DJIA: 31,097.26, up 321.83
S&P 500: 3,825.33, up 39.95
Nasdaq: 11,127.84, up 99.10

Stocks trim weekly losses; Bond yields drop

U.S. stocks staged an afternoon relief rally on Friday as Wall Street attempted to recover from the worst first half performance for the S&P 500 since 1970. The benchmark index reversed early session losses to climb 1.1%, though still posted a 2.2% weekly decline. The Dow jumped 321 points, trimming its five-day drawdown to 1.3%. The Nasdaq Composite added 0.9%, but still notched a weekly loss of 4.1%. Some attributed the day’s volatility to lighter than usual trading volume ahead of the holiday weekend.
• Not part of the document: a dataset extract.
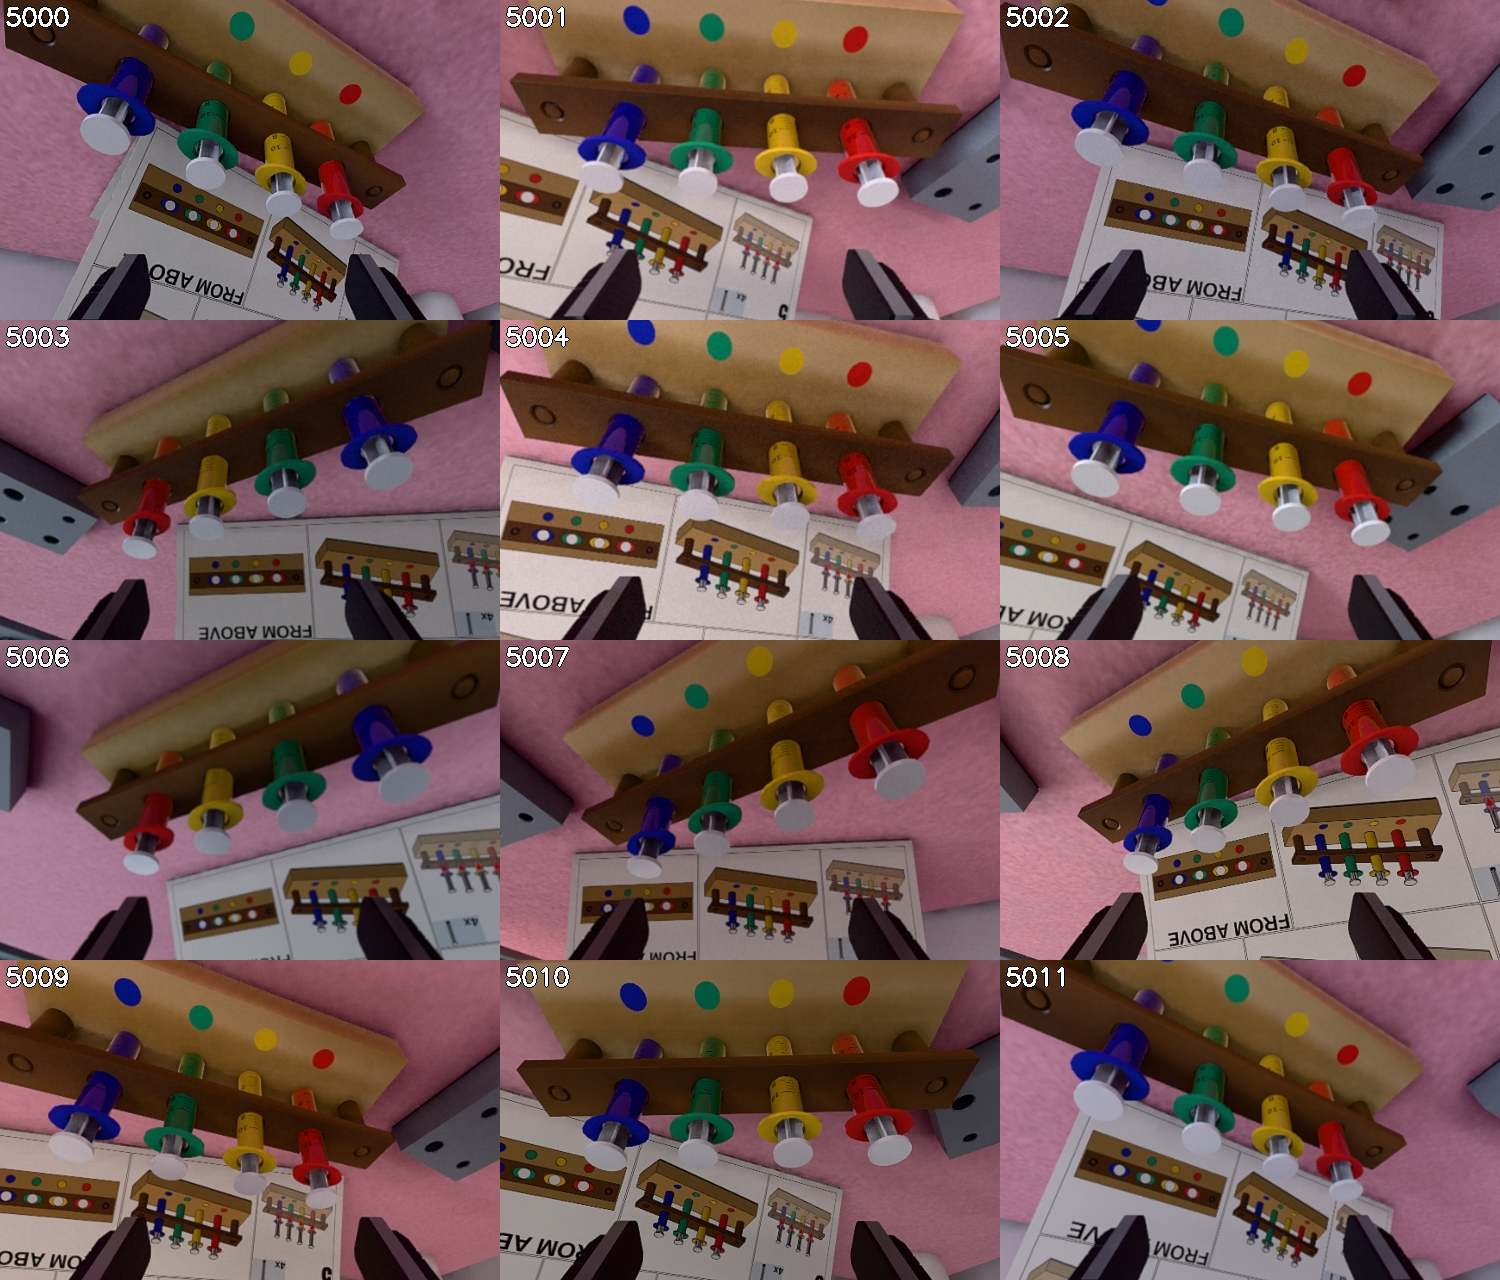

Market participants seemed to overlook a disappointing update from the Institute for Supply Management (ISM). Their gauge of manufacturing activity fell to a two-year low of 53.0 in June from May’s 56.1 print. The new orders component contracted to 49.2 versus the prior month’s 55.1, marking the lowest reading since May 2020. Still, the release renewed worries of a looming recession, inspiring Treasuries to extend their recent rally. The yield on the 10-year note slumped 14 basis points (0.14%) to 2.88%, settling 25 basis points (0.25%) below where it ended last Friday (June 24). Meanwhile, the U.S. dollar rose 0.4% against a basket of its peers. In commodities, West Texas Intermediate crude climbed 2.3% to $108.16/barrel as disruptions in Libyan oil exports overshadowed prospects of dimming near-term demand prospects. Meanwhile, the industrial metal copper sank to a 17-month low.

All 11 S&P 500 sectors finished in positive territory, with the Utilities group pacing the gains with a 2.5% advance. Information Technology stocks underperformed on a relative basis, as a downbeat outlook from Micron Technology Inc. weighed on chipmakers.

Midday Comment — Friday, July 01, 2022

DJIA: 30,592.15, down 183.28
S&P 500: 3,763.24, down 22.14
Nasdaq: 10,953.06, down 75.68

Stocks lower midday; yields drop

U.S. stocks are declining near mid-session Friday as investors exhibit a cautious start to the second half of the year. A disappointing update from the Institute for Supply Management (ISM) is in focus, with their gauge of manufacturing activity falling to a two-year low of 53.0 in June from May’s 56.1 print. The new orders component contracted to 49.2 versus the prior month’s 55.1, marking the lowest reading since May 2020.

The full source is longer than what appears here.